L’aglio impiega dai 4 agli 8 mesi circa per completare il suo processo di sviluppo fino alla raccolta , quindi dovrai essere molto paziente.

I fattori che determineranno la velocità di crescita hanno a che fare con la varietà di aglio utilizzata, il periodo dell’anno in cui vengono piantati e, infine, le condizioni climatiche a cui si trovano (o anche i compagni di semina che hanno al loro fianco . ).

Quando l’aglio si sviluppa, devono mostrare steli dritti, verdi e forti , questo determinerà lo stato interno della vostra pianta; Controllare frequentemente gli steli è molto importante per valutare lo sviluppo interno della pianta , che non va mai asportata fino al momento della raccolta.

Lo sapevate…
Alexander Fleming scoprì la penicillina nel 1928 e sostituì in gran parte l’aglio come antinfiammatorio e antisettico. Tuttavia, durante la seconda guerra mondiale , l’aglio tornò ad essere ampiamente utilizzato a causa dell’incapacità di soddisfare la domanda di antibiotici esistente. In effetti, i russi chiamavano l’aglio “penicillina russa”.

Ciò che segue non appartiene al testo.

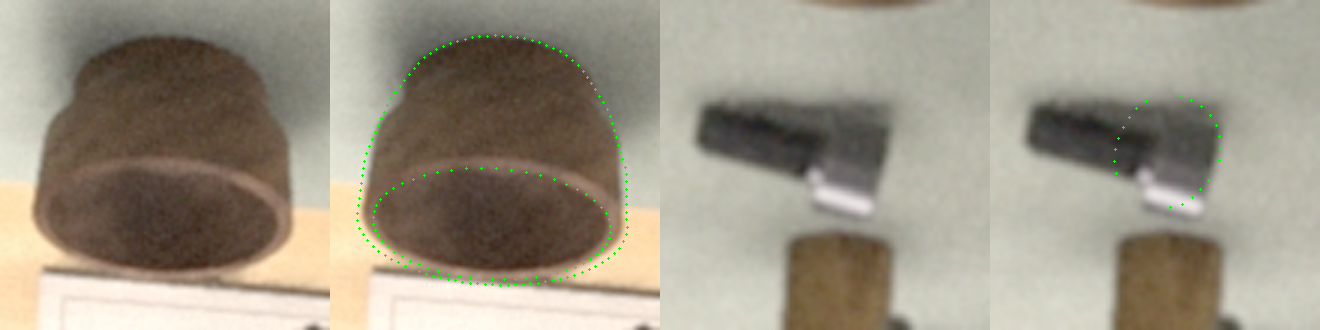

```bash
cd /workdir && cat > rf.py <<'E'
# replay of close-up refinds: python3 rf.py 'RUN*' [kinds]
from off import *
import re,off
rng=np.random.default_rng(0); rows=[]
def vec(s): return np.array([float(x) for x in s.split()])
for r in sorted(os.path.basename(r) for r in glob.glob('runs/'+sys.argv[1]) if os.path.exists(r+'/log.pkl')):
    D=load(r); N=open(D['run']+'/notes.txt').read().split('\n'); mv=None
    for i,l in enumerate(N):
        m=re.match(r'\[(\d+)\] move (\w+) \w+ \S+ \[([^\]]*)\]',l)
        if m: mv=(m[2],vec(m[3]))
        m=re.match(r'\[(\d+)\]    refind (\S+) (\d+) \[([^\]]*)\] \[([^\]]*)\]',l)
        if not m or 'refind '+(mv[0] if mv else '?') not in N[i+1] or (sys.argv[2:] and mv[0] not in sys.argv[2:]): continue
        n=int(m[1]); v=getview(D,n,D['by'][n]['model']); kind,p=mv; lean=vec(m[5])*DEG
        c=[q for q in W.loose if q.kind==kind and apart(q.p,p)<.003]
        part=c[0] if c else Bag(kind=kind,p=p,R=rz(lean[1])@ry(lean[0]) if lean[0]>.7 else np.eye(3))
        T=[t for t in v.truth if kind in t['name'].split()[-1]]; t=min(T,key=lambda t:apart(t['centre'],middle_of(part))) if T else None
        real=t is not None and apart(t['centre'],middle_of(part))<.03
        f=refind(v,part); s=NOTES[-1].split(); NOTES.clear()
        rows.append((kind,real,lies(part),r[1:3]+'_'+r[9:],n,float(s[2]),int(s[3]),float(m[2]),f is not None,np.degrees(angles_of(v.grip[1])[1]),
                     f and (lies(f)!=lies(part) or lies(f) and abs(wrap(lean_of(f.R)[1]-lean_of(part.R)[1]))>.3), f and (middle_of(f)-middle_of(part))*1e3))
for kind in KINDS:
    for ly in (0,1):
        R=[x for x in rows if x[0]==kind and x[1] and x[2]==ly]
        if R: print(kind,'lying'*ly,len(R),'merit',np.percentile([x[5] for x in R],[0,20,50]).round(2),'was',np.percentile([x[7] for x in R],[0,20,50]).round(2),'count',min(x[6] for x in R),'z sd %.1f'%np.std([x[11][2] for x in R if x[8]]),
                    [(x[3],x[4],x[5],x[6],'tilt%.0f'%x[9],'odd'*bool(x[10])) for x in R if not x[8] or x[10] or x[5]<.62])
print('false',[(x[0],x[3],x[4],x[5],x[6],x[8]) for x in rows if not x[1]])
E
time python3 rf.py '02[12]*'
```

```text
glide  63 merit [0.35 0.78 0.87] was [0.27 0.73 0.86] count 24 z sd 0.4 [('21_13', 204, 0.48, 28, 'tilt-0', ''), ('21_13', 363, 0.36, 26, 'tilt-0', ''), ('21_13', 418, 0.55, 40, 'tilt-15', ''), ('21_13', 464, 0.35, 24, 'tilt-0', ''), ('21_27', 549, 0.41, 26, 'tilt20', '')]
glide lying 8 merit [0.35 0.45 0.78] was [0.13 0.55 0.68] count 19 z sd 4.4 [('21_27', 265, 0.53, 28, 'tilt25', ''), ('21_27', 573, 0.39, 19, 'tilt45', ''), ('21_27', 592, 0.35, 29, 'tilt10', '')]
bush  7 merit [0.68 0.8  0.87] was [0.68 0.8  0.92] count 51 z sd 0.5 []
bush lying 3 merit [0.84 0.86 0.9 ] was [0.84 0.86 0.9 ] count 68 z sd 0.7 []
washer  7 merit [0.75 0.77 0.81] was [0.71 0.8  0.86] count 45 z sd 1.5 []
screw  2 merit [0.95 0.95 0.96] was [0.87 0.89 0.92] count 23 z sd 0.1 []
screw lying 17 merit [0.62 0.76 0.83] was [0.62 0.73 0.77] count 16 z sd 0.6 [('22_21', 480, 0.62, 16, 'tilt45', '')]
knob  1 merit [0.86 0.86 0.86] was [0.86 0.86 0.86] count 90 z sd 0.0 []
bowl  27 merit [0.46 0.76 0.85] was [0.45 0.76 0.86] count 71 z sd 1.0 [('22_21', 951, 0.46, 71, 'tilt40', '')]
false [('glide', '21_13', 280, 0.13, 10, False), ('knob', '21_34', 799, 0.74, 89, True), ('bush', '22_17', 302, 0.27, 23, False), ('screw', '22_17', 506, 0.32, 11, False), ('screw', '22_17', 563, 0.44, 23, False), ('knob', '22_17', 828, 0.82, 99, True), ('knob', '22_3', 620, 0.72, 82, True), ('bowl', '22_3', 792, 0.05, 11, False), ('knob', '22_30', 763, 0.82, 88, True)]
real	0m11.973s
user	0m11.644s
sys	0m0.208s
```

Esistono altri modi per seminare l’aglio, ad esempio in vaso. Devi semplicemente usare una manciata di materia organica fatta in casa come il compost e depositare i chiodi di garofano nel terreno del vaso.

 

Che nemici ha l’aglio? Piaghe e malattie

L’aglio, nonostante sia molto resistente a certi virus e batteri, non è totalmente immune a tutti i possibili nemici delle verdure che sono presenti nell’ambiente.

In questo senso, devi prestare particolare attenzione a:

Mosca di cipolla

Come suggerisce il nome, sia le larve che la mosca sviluppata adorano cipolle , erba cipollina , porri e, naturalmente, aglio.

In genere è possibile vedere le loro larve nere o deporre le uova attorno al fusto della pianta, quindi è consigliabile controllare di tanto in tanto il fusto per anticiparne la presenza.